Although operations have spanned multiple domains, early assessments indicated that the war would unfold in a highly transparent battle-space. Factors such as terrain, technological capabilities and international scrutiny required an approach emphasizing precision, minimal collateral damage and reduced operational exposure, while simultaneously seeking dominance across air, cyber and space domains. Despite maintaining relative air superiority and successfully targeting elements of Iran’s leadership and naval assets, the United States has struggled to significantly degrade Iran’s core military strategy. This strategy is built upon asymmetric dominance, including underground missile infrastructure and resilient drone production networks. As the conflict expands toward nonmilitary targets, Iran’s countermeasures continue to challenge US decision making, potentially forcing a shift toward prolonged ground operations, an approach that carries significant risks and uncertain outcomes.

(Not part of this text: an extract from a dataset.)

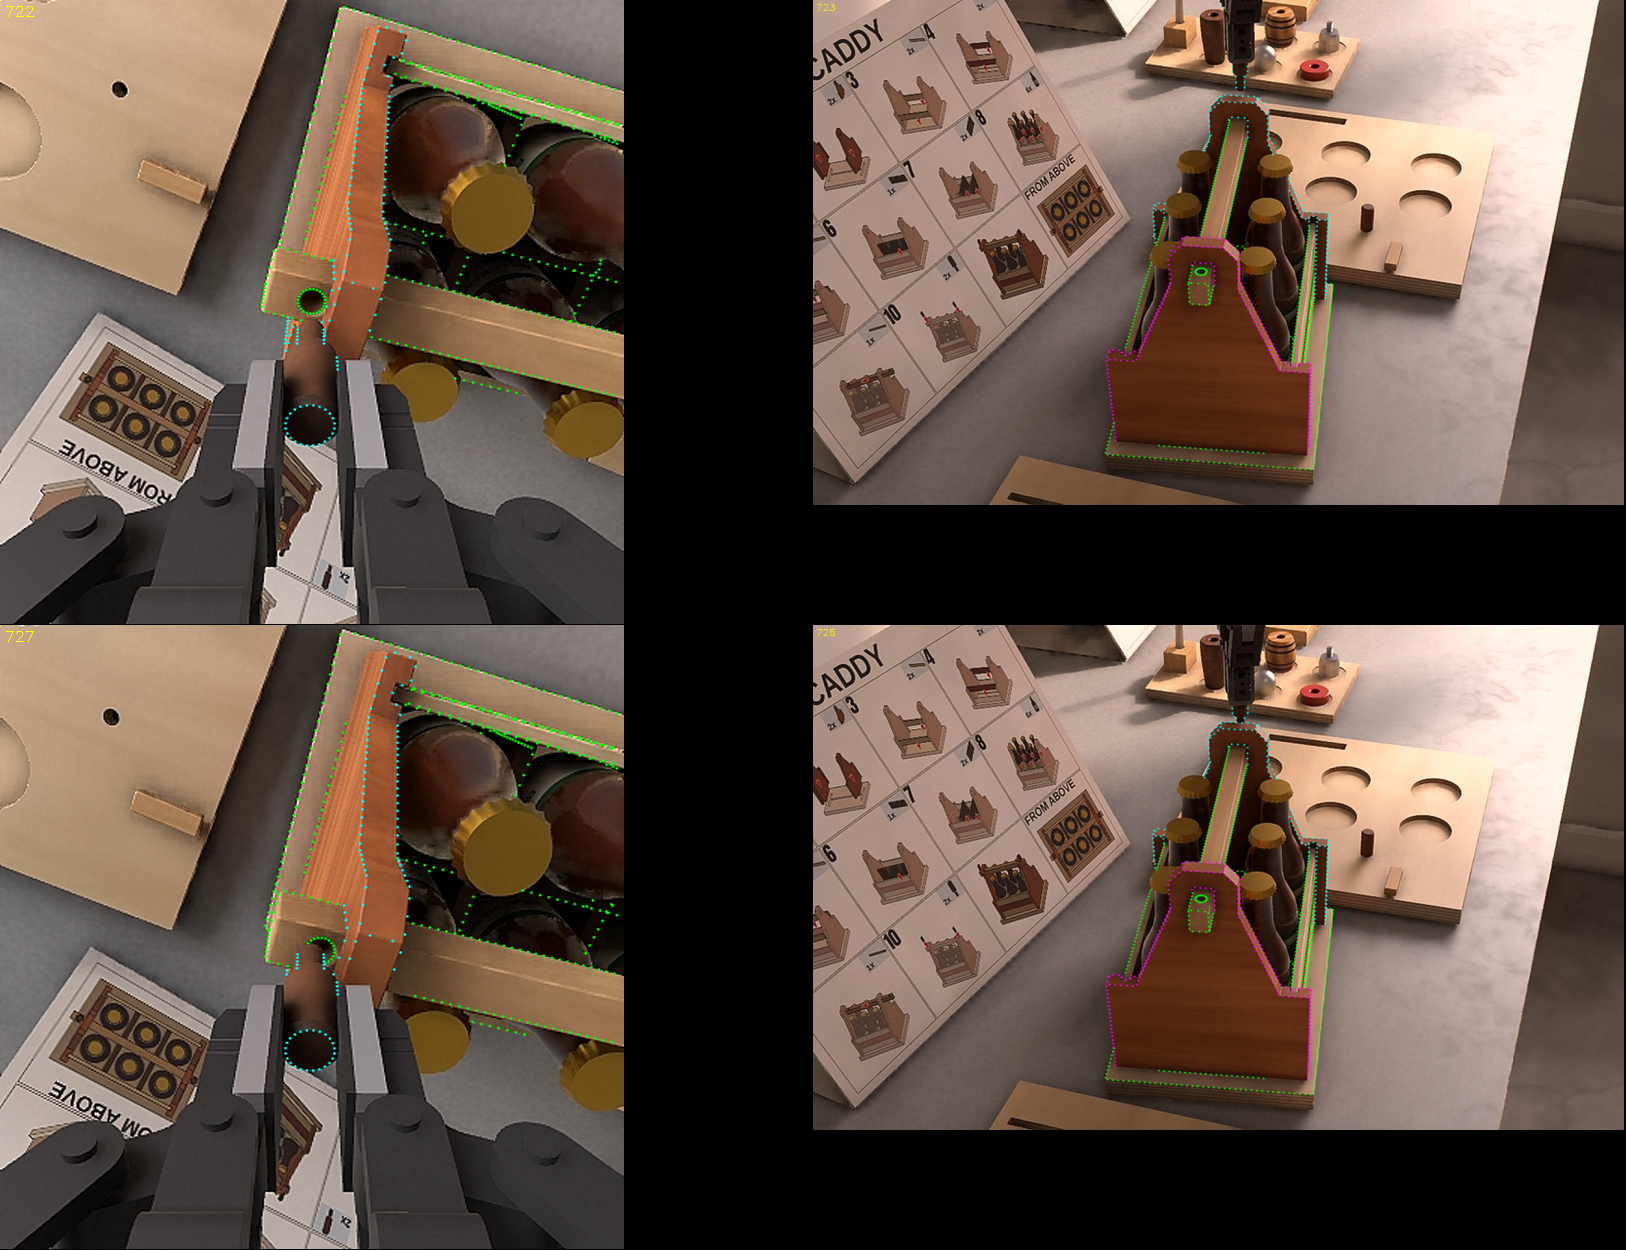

This raises a critical question, has the US military strategy, whether aimed at political transformation, degradation or coercive compliance, achieved its intended objectives or has it instead triggered a chain of events that may accelerate the end of the US unipolar moment, transforming the Middle East from a US-dominated region into a multipolar arena shared with Russia and China? As the war continues, the global economic system may face a profound structural shift, potentially leading to economic depression or a fundamental rewriting of the international order. One conclusion, however, appears increasingly certain, the Gulf’s economic illusion has collapsed, much like a desert mirage, replaced now by the harsh realities of war.

—The author is President/Chairperson of the South Asian Strategic Stability Institute (SASSI) University and serves as an Advisor to the Ministry of Defence, Govt of Pakistan.